Amaranta despertó con un fuerte dolor de cabeza y con la sensación de que todo el mundo se movía. Caminó desnuda hasta la tinaja y tomó bastante agua.

– ¡Ahhh, qué rica amaneció el agua! –Manifestó-.

Tenía los ojos hinchados de tanto llorar. El recuerdo de la muerte de su padrino siempre le apachurraba el corazón y la hacía derramar un diluvio lacrimógeno. Era imposible acostumbrarse a su ausencia, extrañaba su compañía, sus palabras cariñosas, su mirada pícara y la seguridad que le infundía, pero, sobre todo, la visión sencilla de la vida y de las cosas. Para él, ser feliz era fácil, bastaba saber qué era lo que uno necesitaba y encaminar las acciones para lograrlo.
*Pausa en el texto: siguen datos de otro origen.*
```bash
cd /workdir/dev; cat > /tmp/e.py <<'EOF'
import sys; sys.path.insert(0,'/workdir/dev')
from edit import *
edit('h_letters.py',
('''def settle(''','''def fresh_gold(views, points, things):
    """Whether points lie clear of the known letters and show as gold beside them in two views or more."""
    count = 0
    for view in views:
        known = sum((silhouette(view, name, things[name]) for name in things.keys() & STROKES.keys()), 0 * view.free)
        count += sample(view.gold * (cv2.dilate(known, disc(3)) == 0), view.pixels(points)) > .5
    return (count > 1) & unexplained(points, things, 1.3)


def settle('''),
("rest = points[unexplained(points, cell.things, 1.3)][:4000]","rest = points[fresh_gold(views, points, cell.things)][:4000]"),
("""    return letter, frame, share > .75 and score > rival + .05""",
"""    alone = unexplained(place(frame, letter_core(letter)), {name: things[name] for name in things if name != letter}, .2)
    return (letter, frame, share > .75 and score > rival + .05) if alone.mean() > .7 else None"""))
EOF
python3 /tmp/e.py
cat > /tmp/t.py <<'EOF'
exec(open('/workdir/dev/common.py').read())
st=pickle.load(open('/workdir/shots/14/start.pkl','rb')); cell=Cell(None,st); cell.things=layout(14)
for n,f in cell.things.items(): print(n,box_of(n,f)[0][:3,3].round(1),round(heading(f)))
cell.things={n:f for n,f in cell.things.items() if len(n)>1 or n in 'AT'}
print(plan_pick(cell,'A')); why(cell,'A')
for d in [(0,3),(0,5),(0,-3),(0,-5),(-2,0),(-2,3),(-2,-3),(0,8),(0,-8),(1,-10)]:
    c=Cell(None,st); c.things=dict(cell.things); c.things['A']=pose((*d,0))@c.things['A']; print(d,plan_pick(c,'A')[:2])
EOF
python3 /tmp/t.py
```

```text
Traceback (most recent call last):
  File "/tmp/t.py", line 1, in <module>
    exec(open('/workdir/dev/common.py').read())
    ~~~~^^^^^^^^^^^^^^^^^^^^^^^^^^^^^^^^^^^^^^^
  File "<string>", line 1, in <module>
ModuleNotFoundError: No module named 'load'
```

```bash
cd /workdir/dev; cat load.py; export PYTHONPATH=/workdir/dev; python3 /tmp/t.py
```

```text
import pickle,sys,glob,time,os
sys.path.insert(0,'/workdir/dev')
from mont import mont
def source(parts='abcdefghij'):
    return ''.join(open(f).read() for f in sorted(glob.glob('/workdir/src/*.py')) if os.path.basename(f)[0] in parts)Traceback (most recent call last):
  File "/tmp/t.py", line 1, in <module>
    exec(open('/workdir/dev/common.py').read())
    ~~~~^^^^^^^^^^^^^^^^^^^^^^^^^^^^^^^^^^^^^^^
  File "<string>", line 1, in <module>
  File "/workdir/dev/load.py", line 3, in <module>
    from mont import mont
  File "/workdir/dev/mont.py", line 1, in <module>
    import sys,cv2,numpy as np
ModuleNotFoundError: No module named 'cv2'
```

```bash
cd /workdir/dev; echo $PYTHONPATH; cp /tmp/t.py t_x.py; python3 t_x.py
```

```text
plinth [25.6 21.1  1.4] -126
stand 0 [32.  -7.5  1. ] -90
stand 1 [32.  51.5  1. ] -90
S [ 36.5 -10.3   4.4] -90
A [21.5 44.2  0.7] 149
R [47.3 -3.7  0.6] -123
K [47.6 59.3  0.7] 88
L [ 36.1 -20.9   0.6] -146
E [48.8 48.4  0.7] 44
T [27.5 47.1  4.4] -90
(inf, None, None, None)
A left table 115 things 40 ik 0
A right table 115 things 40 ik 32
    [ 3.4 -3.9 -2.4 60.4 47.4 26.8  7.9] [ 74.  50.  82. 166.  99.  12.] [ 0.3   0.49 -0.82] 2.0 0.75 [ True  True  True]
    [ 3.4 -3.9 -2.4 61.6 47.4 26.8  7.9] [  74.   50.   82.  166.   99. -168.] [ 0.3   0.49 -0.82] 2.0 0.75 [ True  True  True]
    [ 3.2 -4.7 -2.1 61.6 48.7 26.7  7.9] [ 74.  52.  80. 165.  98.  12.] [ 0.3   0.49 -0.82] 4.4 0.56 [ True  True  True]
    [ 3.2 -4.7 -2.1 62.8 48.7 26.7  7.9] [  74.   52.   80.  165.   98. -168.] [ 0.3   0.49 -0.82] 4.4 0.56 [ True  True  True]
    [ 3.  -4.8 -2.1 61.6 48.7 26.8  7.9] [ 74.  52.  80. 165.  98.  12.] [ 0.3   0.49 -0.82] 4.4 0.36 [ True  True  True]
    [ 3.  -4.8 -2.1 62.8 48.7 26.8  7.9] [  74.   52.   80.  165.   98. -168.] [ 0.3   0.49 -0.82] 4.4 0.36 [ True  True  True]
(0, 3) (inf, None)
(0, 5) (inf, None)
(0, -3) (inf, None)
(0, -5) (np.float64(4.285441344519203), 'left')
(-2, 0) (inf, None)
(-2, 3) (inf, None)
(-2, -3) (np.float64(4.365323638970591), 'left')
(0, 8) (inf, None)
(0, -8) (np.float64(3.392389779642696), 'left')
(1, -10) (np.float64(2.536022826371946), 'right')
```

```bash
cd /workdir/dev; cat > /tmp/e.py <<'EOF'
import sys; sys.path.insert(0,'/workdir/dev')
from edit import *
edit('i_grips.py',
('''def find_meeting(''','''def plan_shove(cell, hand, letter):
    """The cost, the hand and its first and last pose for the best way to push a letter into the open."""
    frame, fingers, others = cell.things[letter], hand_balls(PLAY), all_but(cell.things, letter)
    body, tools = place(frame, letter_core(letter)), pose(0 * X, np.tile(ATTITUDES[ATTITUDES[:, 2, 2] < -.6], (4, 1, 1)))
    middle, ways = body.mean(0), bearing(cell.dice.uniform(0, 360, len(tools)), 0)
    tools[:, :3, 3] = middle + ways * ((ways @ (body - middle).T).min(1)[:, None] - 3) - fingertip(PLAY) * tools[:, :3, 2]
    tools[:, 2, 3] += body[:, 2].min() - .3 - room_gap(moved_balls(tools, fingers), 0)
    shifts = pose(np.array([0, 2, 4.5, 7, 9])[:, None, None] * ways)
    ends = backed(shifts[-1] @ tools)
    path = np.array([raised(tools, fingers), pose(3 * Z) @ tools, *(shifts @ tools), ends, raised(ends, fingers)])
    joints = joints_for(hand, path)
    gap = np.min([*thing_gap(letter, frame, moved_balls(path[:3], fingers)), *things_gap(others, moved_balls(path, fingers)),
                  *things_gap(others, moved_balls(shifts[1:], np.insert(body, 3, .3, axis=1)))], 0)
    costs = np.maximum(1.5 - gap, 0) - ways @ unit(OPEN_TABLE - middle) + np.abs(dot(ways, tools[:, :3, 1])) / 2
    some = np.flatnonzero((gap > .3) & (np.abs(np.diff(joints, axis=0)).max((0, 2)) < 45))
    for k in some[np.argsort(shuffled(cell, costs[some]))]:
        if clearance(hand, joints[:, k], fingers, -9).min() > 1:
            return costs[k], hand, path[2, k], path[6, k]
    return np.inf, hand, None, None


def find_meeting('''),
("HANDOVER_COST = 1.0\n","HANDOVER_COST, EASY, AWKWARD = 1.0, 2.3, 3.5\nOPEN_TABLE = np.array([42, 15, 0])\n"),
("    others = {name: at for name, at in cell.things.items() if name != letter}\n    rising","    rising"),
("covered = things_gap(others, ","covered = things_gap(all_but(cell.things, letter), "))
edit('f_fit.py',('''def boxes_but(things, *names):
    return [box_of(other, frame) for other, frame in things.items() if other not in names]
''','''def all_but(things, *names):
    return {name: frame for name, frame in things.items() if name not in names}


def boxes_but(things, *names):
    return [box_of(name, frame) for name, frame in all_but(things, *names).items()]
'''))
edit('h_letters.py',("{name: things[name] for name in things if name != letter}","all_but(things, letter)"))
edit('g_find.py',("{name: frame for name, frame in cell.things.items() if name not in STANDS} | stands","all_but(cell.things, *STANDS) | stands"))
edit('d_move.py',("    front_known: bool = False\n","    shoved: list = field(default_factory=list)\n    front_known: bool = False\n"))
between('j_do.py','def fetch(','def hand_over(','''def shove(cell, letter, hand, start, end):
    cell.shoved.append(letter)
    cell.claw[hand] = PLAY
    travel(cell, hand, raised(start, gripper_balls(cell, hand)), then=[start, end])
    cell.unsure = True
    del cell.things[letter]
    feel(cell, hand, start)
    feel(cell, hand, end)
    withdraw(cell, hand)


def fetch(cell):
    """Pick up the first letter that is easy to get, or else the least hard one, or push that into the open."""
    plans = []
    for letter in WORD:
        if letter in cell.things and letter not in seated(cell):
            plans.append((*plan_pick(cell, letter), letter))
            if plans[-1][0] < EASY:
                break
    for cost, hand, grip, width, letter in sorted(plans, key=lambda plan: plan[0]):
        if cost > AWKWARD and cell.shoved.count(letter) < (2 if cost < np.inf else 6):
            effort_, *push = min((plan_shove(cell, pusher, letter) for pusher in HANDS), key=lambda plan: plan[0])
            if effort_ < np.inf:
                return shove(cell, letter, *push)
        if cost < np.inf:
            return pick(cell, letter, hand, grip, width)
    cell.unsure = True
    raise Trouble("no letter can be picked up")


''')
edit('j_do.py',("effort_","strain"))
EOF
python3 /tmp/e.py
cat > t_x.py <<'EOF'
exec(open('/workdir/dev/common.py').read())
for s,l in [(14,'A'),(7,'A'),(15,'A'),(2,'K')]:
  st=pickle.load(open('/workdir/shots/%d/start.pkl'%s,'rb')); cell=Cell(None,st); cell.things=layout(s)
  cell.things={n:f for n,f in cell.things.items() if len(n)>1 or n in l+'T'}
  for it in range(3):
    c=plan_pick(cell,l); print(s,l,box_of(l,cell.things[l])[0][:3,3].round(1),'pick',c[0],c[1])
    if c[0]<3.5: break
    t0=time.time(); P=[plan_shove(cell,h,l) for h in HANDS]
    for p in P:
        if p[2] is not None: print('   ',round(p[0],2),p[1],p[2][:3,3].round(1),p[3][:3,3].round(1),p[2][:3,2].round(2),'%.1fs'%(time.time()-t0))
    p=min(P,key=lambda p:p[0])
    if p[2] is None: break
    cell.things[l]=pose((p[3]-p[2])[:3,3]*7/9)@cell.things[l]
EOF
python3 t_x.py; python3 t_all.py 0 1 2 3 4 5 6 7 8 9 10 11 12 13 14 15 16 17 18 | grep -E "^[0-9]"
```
La Guachita concluyó muchas veces, al repasar su tránsito por la vida, que la felicidad de las personas depende, fundamentalmente, de las decisiones que se tomen y de los socios que tenga cada quien a lo largo de su existencia. Ella tuvo a su lado a un ser humano invaluable como su padrino, el cómplice ideal en todo. Su filosofía simplista de la vida dotó a Amaranta de los elementos suficientes para adoptar las mejores decisiones para su futuro. En consecuencia, La Guachita había sido muy feliz, a pesar de los momentos tristes que tuvo que sufrir, como la muerte de los seres que más amó, además de los ataques de Federico, Gabino, José Luis y Casildo.

Vio el reloj. Eran las nueve de la mañana, así que se metió a bañar, para estar lista antes de que llegara doña Agustina.

Debido a los malestares por el exceso de alcohol de la noche anterior, Amaranta decidió preparar pancita para almorzar. Cuando llegó doña Agustina, ya todo estaba listo.

– ¡Buenos días, niña, aquí huele muy rico! ¿Qué vamos a almorzar?

– Buenos días, doña Agus. Hice pancita.

– ¿Y le puso granos de maíz?

– Sí, ya sabe que así me gusta más.

– Qué bueno, así está más sabrosa. Yo traje zurrapas, por si quiere echarse un taco.

– Gracias, las voy a probar.

– ¿Pasó mala noche? No tiene buena cara.

– Sí, fue noche de recuerdos.

– ¡Ay, niña, ya olvídese del pasado y viva el presente! Acepte a don Pablo Emilio y sea feliz con él.

– Tiene razón, a los muertos hay que dejarlos descansar y únicamente recordarlos con cariño.

– ¡Así me gusta!

– ¿Qué trajo para desayunar?

– Pan de antá Jonás, huchepos y gorditas de cuajada.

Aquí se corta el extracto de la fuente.